In flexographic or letterpress printing, ink is transferred from a plate to a print medium. More in particular, the ink is transferred on the relief parts of the plate, and not on the non-relief parts. During printing, the ink on the relief parts is transferred to the print medium. Greyscale images are typically created using half-toning, e.g. using a screening pattern. By greyscale is meant, for a plate printing in a particular color, the amount of that color being reproduced. For example, a printing plate may comprise different half-tone dot regions to print with different densities in those regions. In order to increase the amount of ink transferred and to increase the so-called ink density on the substrate, an additional very fine structure is applied to the surface of the printing areas, i.e. to the relief areas. This surface screening is typically obtained by adding the fine structure to the raster image file and then transferred to the corresponding mask used for exposure.
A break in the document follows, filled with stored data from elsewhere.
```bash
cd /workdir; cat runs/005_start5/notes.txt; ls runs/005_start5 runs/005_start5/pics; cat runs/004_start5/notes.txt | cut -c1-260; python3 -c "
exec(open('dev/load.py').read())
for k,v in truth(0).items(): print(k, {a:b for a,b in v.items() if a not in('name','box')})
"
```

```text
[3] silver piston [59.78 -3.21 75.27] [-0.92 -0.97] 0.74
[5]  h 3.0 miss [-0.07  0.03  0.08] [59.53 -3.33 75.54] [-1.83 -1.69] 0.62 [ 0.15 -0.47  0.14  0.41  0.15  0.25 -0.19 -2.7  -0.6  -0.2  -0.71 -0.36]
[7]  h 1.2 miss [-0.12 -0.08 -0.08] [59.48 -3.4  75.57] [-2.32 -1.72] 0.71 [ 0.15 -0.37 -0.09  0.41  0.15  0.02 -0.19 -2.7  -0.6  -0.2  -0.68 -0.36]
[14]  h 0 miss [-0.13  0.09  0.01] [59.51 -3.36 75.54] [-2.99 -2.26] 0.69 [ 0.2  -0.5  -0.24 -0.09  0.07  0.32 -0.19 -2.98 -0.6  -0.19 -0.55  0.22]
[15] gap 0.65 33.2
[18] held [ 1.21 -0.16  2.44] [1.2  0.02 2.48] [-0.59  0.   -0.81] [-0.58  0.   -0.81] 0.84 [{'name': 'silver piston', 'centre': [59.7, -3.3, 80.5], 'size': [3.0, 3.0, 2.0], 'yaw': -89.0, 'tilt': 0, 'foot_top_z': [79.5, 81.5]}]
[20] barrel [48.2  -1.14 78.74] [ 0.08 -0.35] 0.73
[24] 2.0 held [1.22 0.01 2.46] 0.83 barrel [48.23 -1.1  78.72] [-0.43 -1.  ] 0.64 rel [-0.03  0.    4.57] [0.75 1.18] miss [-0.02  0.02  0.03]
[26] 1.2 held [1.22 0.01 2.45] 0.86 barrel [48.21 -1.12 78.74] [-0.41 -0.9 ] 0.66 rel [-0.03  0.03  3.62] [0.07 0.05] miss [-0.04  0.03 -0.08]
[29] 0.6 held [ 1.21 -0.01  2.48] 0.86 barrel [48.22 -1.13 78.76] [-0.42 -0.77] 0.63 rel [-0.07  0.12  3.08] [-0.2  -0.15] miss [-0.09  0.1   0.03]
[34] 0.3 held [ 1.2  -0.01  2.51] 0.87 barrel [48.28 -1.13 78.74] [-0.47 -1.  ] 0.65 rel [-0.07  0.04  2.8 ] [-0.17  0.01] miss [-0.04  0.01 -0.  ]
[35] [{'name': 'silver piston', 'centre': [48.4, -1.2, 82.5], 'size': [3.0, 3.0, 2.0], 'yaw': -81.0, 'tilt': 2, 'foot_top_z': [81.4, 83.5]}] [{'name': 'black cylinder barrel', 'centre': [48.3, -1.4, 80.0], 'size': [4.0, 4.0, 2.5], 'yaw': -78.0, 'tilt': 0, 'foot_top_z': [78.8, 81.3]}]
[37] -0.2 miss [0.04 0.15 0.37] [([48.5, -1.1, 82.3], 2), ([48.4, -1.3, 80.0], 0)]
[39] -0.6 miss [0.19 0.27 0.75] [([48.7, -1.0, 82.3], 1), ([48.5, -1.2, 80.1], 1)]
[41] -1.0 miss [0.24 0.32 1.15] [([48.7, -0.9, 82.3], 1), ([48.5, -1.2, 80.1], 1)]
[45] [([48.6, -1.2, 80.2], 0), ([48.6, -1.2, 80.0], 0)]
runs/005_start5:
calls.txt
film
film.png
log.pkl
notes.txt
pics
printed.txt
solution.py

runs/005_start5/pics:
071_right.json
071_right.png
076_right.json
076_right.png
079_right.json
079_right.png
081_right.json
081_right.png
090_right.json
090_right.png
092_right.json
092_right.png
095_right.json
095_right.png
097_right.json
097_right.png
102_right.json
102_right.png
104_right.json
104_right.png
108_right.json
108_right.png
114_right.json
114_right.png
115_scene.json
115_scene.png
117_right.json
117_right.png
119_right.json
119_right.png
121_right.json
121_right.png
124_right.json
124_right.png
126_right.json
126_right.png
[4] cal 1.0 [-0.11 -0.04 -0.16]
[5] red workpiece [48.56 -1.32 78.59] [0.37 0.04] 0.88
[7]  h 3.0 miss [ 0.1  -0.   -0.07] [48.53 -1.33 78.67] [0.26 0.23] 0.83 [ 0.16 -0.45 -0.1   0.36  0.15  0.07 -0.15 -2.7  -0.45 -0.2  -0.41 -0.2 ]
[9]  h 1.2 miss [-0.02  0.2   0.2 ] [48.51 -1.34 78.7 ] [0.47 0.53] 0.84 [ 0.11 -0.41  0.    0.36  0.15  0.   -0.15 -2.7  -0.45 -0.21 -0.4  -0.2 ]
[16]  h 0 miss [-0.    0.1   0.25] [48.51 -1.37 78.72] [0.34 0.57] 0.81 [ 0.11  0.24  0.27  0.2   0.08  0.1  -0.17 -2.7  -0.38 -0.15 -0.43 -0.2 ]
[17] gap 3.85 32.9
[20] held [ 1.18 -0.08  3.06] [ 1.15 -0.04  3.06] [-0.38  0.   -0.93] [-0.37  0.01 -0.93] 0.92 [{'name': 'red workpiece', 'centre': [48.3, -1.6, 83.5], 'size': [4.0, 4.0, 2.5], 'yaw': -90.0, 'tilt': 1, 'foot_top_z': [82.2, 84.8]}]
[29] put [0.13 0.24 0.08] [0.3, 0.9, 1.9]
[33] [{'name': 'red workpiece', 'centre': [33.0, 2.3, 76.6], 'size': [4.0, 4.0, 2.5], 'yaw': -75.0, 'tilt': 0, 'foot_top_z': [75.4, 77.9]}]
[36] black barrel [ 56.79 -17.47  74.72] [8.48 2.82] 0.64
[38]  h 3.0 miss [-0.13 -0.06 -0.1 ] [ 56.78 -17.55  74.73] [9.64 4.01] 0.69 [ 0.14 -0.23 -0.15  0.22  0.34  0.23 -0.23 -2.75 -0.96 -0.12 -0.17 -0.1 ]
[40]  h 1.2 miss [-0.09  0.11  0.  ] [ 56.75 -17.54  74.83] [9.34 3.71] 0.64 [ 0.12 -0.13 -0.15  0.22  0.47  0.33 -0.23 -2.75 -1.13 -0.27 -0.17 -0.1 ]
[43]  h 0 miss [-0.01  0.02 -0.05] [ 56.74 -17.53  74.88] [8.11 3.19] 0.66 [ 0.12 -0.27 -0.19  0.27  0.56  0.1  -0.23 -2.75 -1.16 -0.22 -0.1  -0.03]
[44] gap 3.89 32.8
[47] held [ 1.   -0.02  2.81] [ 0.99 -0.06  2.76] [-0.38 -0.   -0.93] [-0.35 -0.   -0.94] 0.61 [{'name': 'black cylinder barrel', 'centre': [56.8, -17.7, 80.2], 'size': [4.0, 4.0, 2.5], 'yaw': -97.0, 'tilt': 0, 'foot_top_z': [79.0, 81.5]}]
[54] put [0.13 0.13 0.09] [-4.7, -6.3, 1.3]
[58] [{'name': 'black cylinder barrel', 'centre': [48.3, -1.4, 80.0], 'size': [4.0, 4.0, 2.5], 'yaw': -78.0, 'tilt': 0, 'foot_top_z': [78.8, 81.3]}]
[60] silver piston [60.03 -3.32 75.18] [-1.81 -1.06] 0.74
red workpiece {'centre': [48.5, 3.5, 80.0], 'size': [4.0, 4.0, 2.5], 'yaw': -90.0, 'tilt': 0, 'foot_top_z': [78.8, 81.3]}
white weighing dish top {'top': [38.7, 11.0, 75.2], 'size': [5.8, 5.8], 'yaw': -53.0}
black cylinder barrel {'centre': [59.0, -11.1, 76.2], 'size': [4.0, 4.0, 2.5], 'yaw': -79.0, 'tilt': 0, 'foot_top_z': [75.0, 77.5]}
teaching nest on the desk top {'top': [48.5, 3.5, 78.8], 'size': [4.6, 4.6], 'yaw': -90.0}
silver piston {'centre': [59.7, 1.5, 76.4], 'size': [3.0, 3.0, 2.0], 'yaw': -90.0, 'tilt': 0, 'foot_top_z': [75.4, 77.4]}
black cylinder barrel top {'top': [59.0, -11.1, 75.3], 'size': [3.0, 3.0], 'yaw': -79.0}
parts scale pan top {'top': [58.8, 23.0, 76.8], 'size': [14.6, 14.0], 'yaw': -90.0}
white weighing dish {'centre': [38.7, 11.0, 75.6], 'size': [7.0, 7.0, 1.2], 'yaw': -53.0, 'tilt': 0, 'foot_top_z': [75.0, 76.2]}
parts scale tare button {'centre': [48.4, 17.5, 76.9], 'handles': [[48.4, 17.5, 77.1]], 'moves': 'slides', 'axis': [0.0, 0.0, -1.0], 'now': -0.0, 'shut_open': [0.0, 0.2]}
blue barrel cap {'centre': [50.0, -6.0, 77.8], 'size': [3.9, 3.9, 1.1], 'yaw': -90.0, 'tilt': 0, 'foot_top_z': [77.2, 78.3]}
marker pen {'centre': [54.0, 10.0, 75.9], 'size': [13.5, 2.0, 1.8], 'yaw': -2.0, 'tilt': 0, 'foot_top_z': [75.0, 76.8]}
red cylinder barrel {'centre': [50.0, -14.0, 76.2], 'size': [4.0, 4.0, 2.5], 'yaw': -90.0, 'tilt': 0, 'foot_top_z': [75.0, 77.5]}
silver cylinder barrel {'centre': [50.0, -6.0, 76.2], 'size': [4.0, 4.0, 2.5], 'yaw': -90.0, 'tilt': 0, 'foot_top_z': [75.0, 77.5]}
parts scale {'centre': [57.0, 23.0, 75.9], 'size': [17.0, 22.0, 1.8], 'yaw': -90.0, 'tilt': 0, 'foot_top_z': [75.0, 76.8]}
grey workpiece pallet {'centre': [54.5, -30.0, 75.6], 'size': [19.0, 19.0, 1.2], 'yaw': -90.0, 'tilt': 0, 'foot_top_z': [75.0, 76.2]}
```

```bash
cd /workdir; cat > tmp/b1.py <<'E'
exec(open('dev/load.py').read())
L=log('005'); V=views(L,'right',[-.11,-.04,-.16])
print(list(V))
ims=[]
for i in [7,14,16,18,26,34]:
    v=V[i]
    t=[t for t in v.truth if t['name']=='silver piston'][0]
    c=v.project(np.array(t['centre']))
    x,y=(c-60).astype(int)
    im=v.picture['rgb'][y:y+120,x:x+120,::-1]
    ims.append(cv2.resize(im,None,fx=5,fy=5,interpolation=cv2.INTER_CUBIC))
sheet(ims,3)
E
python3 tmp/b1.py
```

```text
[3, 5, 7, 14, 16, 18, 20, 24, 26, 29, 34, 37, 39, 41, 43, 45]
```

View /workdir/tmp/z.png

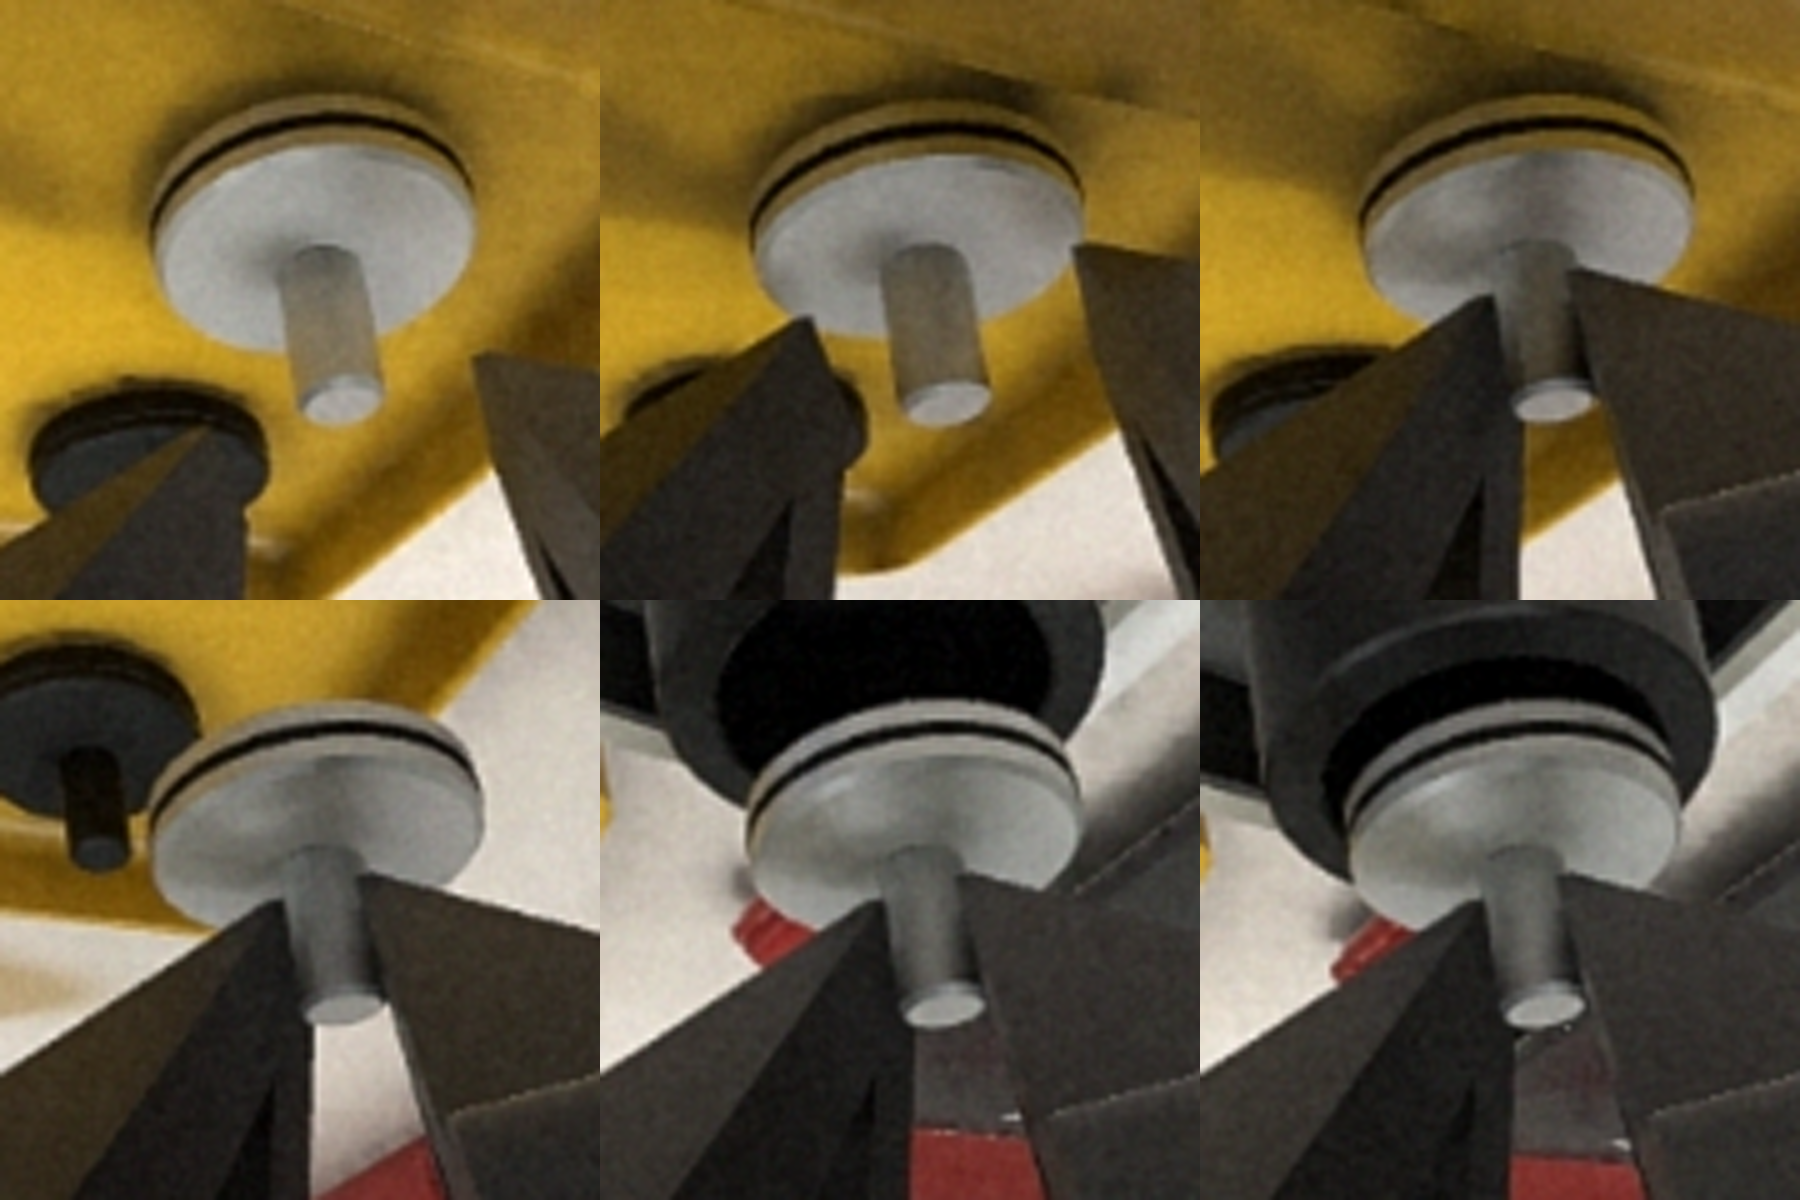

W02021110831A1 in the name of the Applicant describes in figures 1A-1E an example of an existing method for making a relief plate is illustrated. Figure 1 A shows the content of a raster image file having an image file resolution corresponding with a pixel size p (which corresponds with the pitch) of e.g. 6.35 micrometer. The image file resolution may be e.g. 4000 dpi (= 25400 * 1/p (in micrometer)). Next, the raster image file is manipulated using a surface screen pattern which is illustrated in figure IB. The surface screen pattern is applied in the image region 1 resulting in a modified raster image file which is shown in figure 1C. As shown in figure 1C, the resulting image region 1’ contains fewer pixels 4’ to be printed, and the pixels 4’ to be printed are located at a distance d of each other. Based on the modified raster image file of figure 1C, a mask is prepared. More in particular, for every pixel 4’ to be printed, a hole or a transparent region 5 is arranged in the mask. This may be done using a beam of electromagnetic radiation. As shown in figure ID, such a beam will generate a hole 2, here a round hole 2, which is larger than the size of a pixel 4’. The resulting image on the mask is shown in figure IE. Thus, according to the method illustrated in figures 1A- 1E, the surface screening is computed by changing the original raster image file, e.g. a tiff file, using software, typically a raster image processing technique, wherein typically due to the manipulation a file having a larger size is generated. W02021110831A1 further discloses an improved method for processing a raster image file, comprising the steps: receiving of a raster image file comprising image data for a plurality of pixels, analyzing the image data of the raster image file, determining control data, and optionally at least one new raster image file, based on the analyzed image data, said control data being data for controlling settings of an imaging device so as to change the physical properties of generated imaged features corresponding with one or more of the plurality of pixels; outputting the raster image file and/or the new raster image file, with the control data to an imaging device for imaging a relief precursor. In this way the image quality can be improved. For example, depending on whether the image data includes text and/or a photo and/or a bar code and/or large continuous areas, etc., the imaging may be controlled in a different manner.

Summary

The object of embodiments of the invention is to provide methods, control modules and computer programs which can improve the image quality in an even more robust and simple manner, especially when the image comprises one or more solid areas.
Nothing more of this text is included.